Qualcomm shares rose dramatically after the announcement of this two year legal battle that had been resolved with Apple agreeing to a large payment to Qualcomm (exact details not released) and setting up a framework to work together on future technology innovations. Apple shares have also moved higher as analysts and investors think ahead to its 5G phone rollout that is now more certain for the 2020 timeframe. This is important and allows Apple to work with the best technology in the business and walk away from Intel who seemed to be struggling with its own 5G chip technology. As we think about all the possibilities that Apple and Qualcomm working together will bring to a new wave of instant 5G communication and data transfer it is clear why Apple decided to settle and continue to pay Qualcomm licensing fees for its portfolio of modem chipsets.

We are moving into an exciting time for Apple and Qualcomm as new innovation will lead to new avenues of growth in healthcare, automotive, robotics, internet of things, and increased digitalization of our connected lives. Technologists are thinking way beyond phones regarding the possibilities and applicability of 5G communication and these important players working together will have a major say in what that world looks like and what devices we will be using to obtain critical information. I believe both stocks remain attractive for the long term and will be monitoring closely details regarding their new agreement to get a better handle on cash flows and royalty payments.

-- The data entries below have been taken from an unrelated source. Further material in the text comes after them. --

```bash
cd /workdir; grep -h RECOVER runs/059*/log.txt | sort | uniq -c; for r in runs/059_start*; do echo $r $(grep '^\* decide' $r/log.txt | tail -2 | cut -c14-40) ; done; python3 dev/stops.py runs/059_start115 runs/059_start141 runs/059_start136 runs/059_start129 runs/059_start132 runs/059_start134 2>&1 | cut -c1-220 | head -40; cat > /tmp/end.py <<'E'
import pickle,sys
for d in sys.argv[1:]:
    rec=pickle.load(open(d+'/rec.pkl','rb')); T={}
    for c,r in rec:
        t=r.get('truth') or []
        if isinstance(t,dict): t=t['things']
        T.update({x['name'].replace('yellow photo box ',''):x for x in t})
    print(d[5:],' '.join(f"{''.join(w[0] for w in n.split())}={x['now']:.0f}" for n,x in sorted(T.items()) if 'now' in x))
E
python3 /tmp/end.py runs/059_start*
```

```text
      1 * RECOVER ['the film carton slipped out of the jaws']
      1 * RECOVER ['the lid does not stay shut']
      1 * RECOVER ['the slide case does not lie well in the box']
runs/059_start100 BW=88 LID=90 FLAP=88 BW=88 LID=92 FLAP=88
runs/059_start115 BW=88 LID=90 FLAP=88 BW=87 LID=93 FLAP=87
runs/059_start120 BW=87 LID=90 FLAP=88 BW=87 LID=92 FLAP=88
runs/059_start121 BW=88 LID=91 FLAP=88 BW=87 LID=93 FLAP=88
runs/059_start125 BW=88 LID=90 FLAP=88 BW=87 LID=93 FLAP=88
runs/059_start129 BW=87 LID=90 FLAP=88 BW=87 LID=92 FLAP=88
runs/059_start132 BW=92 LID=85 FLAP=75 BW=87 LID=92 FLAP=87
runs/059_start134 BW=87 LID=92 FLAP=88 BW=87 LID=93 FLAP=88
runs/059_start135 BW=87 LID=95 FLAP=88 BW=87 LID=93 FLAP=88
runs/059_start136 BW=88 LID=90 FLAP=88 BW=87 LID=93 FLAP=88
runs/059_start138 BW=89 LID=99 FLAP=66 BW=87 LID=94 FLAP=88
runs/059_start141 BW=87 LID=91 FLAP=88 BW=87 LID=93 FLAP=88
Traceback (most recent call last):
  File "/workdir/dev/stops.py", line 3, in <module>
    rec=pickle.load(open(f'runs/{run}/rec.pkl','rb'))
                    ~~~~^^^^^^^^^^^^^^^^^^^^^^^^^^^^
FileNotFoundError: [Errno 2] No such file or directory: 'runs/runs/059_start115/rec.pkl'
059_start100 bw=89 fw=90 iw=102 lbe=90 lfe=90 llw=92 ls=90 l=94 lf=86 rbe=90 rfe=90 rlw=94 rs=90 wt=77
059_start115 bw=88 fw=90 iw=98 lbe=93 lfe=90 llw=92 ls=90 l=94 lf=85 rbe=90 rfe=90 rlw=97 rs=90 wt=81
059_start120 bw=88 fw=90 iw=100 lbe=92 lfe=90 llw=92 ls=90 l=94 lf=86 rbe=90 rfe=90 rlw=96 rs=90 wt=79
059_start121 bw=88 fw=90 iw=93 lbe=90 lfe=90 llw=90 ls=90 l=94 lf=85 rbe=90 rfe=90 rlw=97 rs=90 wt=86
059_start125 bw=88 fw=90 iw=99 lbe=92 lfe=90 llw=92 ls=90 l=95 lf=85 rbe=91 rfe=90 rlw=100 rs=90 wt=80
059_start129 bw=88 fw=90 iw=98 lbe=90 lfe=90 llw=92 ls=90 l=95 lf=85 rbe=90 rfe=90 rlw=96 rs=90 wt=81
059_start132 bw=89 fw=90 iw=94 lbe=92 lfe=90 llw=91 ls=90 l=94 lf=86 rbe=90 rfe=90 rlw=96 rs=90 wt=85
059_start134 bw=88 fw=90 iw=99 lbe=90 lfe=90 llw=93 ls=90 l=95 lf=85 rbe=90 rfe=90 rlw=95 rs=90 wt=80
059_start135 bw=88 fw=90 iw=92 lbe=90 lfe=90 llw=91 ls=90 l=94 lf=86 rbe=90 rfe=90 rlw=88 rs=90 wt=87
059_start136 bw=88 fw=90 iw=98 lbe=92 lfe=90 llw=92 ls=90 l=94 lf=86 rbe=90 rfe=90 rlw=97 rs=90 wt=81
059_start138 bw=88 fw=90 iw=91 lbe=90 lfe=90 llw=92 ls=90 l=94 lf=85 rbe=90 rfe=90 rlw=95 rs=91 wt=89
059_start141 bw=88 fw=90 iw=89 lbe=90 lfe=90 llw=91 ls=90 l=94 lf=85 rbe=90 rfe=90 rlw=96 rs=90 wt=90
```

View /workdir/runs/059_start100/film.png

Earnings season is in full bloom this week with over 100 S&P 500 companies publishing their quarterly report cards. I expect our best companies to report good numbers and guidance with a touch of conservatism coming from the statements from executives. The early reporting from most of our banking and financial holdings was encouraging and stock reaction was favorable. As with every reporting period, expectations coming into the announcements is a key detriment toward stock reaction. So far, it seems that expectations are low with weather and the government shutdown effects being discarded for future optimism toward a successful China negotiation and improved global growth in the second half of the year. I will be watching and listening closely for any changes in guidance and looking to take advantage from any misunderstood statements.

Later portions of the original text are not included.